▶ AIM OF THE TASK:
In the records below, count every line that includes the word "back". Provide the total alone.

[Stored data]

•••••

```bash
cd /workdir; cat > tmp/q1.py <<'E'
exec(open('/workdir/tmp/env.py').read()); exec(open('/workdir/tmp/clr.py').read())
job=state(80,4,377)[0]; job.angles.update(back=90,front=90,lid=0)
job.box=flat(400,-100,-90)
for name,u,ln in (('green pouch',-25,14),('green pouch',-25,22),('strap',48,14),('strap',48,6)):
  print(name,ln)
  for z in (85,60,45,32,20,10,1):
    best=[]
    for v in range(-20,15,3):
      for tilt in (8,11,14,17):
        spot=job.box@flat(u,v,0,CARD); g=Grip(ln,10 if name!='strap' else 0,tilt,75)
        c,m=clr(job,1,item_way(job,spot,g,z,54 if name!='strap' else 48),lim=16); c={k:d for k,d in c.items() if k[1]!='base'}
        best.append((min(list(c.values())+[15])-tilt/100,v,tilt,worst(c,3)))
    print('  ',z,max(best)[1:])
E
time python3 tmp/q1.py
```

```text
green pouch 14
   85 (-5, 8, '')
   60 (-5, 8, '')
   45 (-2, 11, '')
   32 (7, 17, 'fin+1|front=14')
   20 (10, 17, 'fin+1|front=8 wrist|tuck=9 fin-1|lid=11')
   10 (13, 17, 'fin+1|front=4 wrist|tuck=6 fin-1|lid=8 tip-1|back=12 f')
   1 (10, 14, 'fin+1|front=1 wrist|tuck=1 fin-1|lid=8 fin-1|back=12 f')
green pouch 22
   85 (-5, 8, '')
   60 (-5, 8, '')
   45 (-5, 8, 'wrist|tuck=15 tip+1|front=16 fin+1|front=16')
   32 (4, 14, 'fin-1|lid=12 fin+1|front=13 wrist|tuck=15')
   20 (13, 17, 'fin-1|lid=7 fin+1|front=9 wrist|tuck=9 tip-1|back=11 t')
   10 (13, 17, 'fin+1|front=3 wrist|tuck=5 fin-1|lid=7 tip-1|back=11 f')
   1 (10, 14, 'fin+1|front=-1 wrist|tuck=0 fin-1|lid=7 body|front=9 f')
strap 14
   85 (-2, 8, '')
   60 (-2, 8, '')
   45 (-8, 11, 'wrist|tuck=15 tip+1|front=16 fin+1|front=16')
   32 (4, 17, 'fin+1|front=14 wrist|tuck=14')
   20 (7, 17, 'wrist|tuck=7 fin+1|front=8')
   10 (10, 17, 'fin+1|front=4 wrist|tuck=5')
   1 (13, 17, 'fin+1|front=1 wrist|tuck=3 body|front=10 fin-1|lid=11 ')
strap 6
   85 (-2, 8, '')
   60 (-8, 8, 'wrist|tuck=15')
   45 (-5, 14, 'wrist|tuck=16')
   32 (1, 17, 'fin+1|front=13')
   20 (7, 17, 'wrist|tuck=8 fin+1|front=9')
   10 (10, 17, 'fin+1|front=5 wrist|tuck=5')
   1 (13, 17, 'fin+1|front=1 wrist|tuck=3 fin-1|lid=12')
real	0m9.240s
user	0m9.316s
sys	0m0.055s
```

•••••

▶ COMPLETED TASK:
5